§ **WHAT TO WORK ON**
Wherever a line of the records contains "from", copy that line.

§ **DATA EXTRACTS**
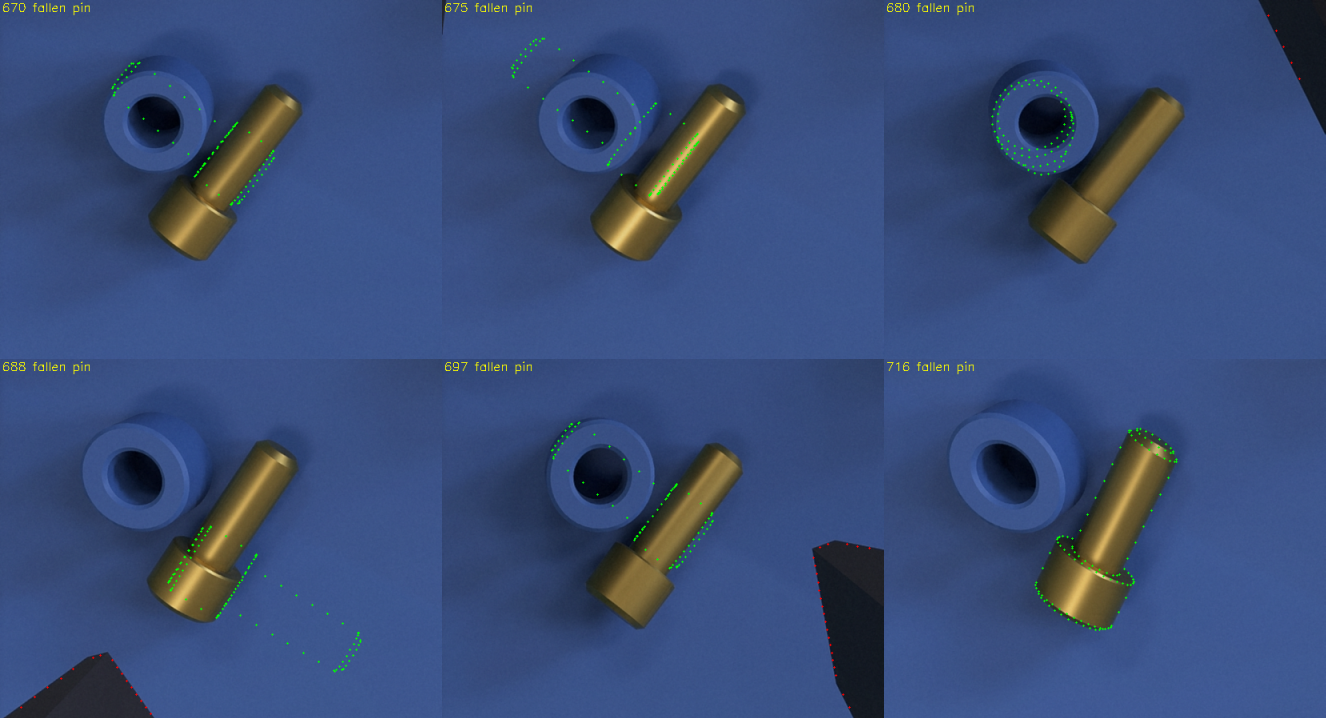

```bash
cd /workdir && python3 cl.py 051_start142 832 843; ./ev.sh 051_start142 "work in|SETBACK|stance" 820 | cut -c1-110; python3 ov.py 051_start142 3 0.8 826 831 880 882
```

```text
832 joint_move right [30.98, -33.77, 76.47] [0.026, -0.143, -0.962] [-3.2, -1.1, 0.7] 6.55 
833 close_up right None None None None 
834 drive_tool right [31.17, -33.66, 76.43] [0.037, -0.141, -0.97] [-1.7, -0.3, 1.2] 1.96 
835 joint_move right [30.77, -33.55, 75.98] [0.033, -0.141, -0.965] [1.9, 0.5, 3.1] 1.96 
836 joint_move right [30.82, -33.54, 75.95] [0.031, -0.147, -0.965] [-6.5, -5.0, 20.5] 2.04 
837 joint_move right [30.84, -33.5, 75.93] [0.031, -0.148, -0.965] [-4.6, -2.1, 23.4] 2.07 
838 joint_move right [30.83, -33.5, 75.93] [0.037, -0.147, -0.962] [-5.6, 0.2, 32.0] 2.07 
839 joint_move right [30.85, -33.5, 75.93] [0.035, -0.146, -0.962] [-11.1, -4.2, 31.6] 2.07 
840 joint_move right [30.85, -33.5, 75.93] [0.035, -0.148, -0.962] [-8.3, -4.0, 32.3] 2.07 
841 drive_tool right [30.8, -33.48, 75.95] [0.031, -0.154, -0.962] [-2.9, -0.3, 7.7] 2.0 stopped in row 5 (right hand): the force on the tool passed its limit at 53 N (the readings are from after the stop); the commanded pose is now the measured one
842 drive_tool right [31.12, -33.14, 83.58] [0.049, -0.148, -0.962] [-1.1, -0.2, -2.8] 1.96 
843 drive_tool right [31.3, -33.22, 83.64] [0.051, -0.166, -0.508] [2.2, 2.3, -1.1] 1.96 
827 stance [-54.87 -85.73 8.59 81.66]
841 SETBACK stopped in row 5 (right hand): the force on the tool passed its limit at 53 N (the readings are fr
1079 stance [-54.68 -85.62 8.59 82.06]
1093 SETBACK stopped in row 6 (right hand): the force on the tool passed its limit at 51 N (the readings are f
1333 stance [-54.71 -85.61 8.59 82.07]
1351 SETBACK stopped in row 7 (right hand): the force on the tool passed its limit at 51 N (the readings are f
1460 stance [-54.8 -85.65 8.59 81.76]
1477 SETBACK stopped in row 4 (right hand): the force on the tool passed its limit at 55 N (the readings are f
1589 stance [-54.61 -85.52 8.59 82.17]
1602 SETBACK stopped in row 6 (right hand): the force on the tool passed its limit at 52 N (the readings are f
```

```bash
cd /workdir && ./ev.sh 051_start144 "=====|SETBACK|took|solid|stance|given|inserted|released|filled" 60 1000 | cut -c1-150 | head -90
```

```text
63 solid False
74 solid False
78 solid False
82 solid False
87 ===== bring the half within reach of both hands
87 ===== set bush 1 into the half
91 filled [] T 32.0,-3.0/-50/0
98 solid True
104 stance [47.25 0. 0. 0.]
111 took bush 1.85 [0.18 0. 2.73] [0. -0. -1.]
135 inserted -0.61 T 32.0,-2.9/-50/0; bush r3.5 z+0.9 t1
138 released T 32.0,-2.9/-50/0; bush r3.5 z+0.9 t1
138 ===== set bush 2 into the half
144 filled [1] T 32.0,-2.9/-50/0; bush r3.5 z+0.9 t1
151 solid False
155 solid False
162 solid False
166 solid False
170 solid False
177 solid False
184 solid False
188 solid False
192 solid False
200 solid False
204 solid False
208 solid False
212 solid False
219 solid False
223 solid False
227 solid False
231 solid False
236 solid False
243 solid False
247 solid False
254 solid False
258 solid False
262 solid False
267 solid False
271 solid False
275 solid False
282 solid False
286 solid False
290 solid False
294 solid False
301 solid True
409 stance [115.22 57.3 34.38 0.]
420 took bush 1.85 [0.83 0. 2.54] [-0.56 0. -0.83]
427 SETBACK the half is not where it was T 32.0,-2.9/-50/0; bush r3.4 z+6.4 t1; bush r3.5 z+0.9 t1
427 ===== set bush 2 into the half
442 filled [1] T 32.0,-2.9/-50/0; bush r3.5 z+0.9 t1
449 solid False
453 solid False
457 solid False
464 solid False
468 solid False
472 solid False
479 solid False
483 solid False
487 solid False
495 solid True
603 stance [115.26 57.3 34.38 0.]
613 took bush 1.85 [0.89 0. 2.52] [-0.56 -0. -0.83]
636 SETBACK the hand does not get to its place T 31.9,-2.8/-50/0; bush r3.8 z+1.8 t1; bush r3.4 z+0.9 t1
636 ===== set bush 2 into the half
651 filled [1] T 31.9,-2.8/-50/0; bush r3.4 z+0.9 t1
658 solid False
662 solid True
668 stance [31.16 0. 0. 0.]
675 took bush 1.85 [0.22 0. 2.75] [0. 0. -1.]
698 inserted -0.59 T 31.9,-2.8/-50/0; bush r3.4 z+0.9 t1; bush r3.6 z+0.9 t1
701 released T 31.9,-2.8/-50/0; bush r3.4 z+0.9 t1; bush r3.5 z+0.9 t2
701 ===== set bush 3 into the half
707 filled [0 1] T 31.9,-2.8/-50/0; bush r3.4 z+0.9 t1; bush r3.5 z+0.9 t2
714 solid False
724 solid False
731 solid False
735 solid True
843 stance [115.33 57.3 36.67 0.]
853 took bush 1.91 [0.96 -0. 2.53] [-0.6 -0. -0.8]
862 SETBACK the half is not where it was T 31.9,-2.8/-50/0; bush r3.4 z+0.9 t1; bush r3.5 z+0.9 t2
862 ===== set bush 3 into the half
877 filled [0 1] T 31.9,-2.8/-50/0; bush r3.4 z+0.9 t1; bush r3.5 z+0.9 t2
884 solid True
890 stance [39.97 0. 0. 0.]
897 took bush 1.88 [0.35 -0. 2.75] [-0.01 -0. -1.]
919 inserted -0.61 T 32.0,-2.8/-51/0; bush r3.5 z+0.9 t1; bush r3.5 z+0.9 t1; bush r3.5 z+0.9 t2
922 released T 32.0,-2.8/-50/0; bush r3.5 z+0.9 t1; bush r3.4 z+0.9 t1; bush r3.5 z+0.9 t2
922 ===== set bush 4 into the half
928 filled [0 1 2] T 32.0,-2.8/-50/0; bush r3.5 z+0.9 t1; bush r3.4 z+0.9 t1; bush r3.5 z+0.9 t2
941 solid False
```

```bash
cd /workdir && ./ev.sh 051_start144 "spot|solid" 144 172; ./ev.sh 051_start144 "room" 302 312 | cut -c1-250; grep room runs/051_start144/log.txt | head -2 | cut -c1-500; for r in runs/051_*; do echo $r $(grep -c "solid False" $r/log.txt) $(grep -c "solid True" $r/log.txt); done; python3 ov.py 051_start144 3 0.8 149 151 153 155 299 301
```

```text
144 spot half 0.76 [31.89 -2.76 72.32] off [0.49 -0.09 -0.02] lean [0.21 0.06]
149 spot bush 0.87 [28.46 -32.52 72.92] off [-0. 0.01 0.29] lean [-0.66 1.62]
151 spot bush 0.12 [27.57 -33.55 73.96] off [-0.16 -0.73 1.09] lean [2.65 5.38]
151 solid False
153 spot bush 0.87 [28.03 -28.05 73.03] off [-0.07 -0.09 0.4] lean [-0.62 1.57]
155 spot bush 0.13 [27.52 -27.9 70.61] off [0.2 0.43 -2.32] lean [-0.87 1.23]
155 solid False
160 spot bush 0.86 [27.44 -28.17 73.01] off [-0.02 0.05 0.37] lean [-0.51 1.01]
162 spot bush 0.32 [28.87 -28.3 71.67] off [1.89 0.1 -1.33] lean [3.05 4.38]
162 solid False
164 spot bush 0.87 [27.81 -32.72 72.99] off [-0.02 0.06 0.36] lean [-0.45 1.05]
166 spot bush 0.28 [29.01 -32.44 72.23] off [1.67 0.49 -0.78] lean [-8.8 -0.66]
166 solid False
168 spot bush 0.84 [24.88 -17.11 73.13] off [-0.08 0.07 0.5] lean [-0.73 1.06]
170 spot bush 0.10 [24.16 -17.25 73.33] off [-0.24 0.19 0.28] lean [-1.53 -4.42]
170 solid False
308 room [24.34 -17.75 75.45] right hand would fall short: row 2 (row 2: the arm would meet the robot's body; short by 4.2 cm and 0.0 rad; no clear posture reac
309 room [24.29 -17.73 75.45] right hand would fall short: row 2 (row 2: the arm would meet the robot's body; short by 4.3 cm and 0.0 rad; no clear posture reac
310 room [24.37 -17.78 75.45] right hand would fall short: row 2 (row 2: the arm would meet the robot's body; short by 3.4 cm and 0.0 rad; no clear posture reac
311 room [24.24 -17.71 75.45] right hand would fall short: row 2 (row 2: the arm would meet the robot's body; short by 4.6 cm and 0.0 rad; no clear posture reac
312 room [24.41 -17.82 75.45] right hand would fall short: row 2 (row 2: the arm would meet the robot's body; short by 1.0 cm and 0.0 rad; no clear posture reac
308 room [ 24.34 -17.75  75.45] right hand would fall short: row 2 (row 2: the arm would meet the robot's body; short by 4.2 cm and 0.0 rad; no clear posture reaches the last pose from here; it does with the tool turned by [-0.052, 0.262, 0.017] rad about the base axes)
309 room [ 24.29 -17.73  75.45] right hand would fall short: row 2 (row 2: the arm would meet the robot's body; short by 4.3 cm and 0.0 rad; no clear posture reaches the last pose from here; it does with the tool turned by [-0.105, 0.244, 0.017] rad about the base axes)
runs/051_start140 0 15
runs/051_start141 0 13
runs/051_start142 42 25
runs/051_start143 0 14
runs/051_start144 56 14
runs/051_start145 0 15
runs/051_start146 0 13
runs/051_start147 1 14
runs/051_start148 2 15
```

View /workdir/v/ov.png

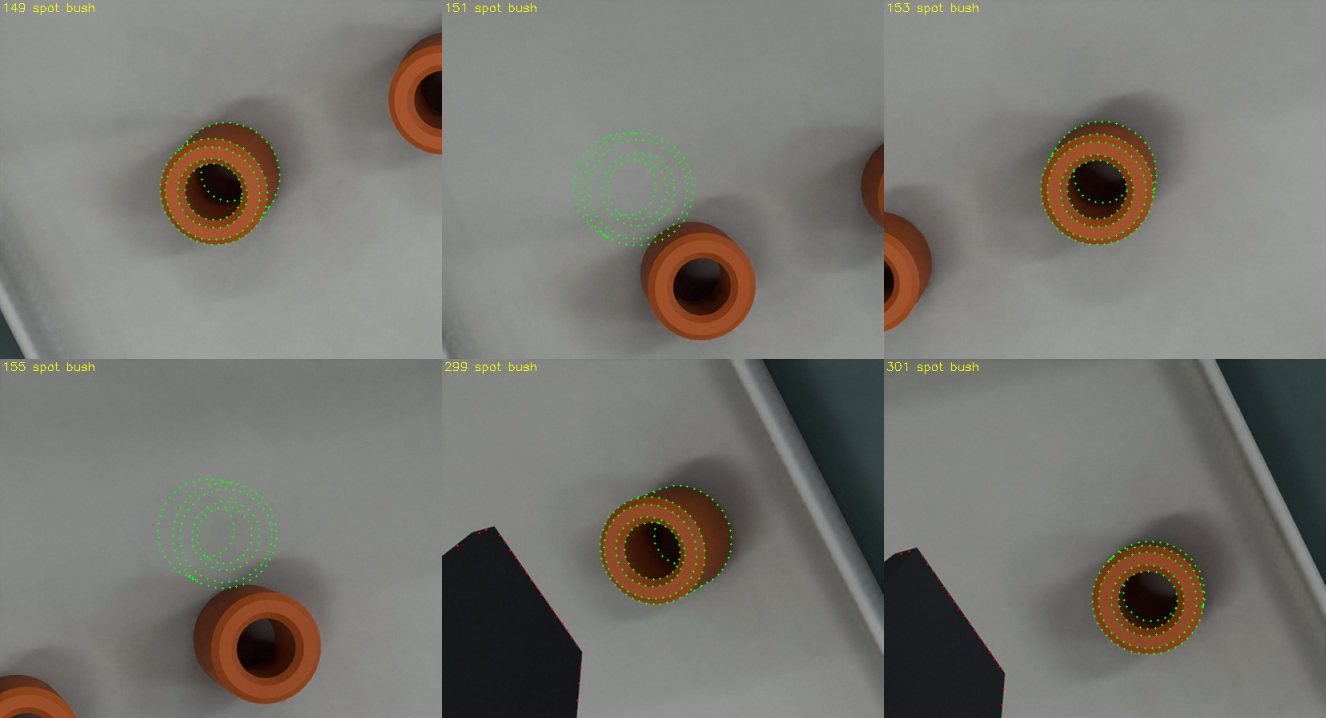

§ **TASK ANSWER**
841 drive_tool right [30.8, -33.48, 75.95] [0.031, -0.154, -0.962] [-2.9, -0.3, 7.7] 2.0 stopped in row 5 (right hand): the force on the tool passed its limit at 53 N (the readings are from after the stop); the commanded pose is now the measured one
308 room [ 24.34 -17.75  75.45] right hand would fall short: row 2 (row 2: the arm would meet the robot's body; short by 4.2 cm and 0.0 rad; no clear posture reaches the last pose from here; it does with the tool turned by [-0.052, 0.262, 0.017] rad about the base axes)
309 room [ 24.29 -17.73  75.45] right hand would fall short: row 2 (row 2: the arm would meet the robot's body; short by 4.3 cm and 0.0 rad; no clear posture reaches the last pose from here; it does with the tool turned by [-0.105, 0.244, 0.017] rad about the base axes)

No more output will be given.